Longtime Indigenous leader Raoni hospitalized in Brazil

BRASILIA, Brazil — An Indigenous leader who has become a symbol of the fight for Indigenous rights and preservation of the Amazon rainforest has been hospitalized, his institute and a relative confirmed Saturday.

The nearly 90-year-old Chief Raoni Metuktire was taken Thursday to a private hospital from his home in the Xingu Indigenous reservation after suffering for several days with diarrhea and dehydration, said his nephew, Patxon Metuktire.

The nephew told The Associated Press that Raoni tested negative for the new coronavirus after arriving at the hospital in Colider, a city 370 kilometres (230 miles) from the reservation.

According to a medical report released by the hospital, the chief was admitted with symptoms including weakness, shortness of breath, lack of appetite and diarrhea.

The hospital said that Raoni was awake and eating without difficulties, but that his condition worsened Saturday, probably because of bleeding in his digestive tract.

Later in the day, Raoni was transferred to a bigger hospital in Sinop, another city also in Mato Grosso state in western Brazil.

His nephew said doctors recommended the chief be moved to the other hospital because it has an intensive care unit. However, the nephew said, Raoni was not placed in the ICU and the transfer was done only in case he should need intensive care.

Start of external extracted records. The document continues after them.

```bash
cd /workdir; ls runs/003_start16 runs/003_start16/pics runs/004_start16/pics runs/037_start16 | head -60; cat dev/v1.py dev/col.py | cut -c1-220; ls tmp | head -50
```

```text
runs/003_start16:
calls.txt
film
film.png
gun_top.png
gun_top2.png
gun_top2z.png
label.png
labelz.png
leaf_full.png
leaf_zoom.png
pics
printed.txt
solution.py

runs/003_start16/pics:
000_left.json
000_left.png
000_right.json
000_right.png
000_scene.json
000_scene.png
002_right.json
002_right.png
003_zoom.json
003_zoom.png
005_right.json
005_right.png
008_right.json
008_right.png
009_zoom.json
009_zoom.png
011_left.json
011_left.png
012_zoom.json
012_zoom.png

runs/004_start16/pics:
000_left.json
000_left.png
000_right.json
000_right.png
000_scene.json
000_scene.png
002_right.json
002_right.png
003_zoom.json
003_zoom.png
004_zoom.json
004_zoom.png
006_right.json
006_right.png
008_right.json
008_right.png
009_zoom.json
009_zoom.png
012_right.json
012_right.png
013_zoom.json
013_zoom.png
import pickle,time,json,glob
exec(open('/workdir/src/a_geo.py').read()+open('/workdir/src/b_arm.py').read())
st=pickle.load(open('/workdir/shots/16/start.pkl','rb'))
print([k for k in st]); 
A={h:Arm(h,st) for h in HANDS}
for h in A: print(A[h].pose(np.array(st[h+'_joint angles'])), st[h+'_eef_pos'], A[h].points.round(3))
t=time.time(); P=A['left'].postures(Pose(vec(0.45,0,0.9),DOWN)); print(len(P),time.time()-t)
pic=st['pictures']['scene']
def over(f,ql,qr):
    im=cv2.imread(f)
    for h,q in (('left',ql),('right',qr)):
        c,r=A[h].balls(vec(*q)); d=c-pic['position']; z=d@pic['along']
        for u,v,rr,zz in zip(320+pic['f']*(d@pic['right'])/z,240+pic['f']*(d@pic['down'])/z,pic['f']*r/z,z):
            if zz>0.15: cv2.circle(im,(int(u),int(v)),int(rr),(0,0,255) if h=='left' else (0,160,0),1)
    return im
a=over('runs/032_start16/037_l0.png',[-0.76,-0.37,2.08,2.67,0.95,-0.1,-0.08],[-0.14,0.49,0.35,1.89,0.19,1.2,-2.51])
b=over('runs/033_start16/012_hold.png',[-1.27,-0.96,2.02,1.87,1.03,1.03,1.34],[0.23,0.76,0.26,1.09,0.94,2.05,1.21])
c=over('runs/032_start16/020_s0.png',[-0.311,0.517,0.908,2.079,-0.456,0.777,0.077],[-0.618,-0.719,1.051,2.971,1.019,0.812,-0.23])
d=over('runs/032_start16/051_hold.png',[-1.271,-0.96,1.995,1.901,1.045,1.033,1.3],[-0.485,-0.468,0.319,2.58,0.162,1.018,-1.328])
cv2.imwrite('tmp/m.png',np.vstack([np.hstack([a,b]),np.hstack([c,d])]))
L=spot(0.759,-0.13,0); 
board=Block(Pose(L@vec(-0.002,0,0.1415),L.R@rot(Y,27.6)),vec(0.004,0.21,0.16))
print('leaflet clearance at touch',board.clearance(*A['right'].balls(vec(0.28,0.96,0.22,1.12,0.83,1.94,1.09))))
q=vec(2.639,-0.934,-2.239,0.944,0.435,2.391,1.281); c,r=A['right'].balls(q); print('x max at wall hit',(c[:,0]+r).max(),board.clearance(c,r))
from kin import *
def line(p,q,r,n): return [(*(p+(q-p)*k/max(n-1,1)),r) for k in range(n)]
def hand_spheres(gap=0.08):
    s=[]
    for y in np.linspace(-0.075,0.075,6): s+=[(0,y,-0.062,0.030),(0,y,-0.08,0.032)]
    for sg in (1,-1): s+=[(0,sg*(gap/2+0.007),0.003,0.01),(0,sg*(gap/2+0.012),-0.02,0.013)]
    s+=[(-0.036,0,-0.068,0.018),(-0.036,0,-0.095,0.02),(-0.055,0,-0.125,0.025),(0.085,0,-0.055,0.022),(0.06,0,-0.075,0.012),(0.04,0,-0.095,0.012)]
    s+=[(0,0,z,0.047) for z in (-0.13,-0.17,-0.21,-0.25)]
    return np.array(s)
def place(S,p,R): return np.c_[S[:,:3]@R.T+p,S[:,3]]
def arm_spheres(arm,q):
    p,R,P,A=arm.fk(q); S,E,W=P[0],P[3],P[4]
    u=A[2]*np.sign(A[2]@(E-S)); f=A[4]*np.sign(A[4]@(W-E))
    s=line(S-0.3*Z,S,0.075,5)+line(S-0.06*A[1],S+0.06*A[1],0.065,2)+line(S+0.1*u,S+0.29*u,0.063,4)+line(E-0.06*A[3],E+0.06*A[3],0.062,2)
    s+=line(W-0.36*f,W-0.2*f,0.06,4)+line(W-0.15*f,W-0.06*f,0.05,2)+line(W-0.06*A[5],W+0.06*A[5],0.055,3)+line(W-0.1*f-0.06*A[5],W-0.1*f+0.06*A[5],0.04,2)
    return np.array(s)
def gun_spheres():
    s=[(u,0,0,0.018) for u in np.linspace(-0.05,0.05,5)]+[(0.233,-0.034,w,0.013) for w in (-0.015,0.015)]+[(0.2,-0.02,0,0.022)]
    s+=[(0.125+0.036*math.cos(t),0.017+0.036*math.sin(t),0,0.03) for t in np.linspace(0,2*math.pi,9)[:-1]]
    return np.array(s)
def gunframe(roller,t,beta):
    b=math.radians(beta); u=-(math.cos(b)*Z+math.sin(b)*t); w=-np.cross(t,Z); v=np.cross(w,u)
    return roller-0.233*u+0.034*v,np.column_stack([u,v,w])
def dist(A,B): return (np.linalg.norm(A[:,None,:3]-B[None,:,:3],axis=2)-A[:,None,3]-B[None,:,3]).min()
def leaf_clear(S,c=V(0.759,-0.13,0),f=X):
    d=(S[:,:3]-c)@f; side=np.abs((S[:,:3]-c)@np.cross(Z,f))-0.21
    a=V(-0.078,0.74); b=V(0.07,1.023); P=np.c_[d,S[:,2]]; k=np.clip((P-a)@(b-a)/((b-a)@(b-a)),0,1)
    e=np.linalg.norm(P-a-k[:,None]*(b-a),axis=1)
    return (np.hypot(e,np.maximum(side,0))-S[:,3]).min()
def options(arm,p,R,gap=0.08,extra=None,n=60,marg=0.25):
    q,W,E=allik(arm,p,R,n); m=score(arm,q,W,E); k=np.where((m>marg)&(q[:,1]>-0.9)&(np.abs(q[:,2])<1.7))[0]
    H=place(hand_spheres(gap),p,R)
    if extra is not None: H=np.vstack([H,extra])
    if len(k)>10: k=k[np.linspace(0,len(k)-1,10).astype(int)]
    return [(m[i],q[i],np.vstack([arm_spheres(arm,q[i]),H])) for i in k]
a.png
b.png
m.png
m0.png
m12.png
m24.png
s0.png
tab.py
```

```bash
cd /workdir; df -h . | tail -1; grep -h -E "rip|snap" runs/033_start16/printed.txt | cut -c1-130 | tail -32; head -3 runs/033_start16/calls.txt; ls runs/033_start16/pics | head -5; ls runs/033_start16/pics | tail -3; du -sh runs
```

Raoni has campaigned for decades for the protection of Indigenous territories in the Amazon and for the rainforest itself.

A 1978 documentary, “Raoni: The Fight for the Amazon,” helped make him famous, as did a 1989 tour with the musician Sting.

He has been an outspoken critic of Brazilian President Jair Bolsonaro and visited European leaders last year to denounce Bolsonaro’s calls for developing indigenous lands in the rainforest.

Bolsonaro rejected a call by French President Emmanuel Macron to meet with Raoni.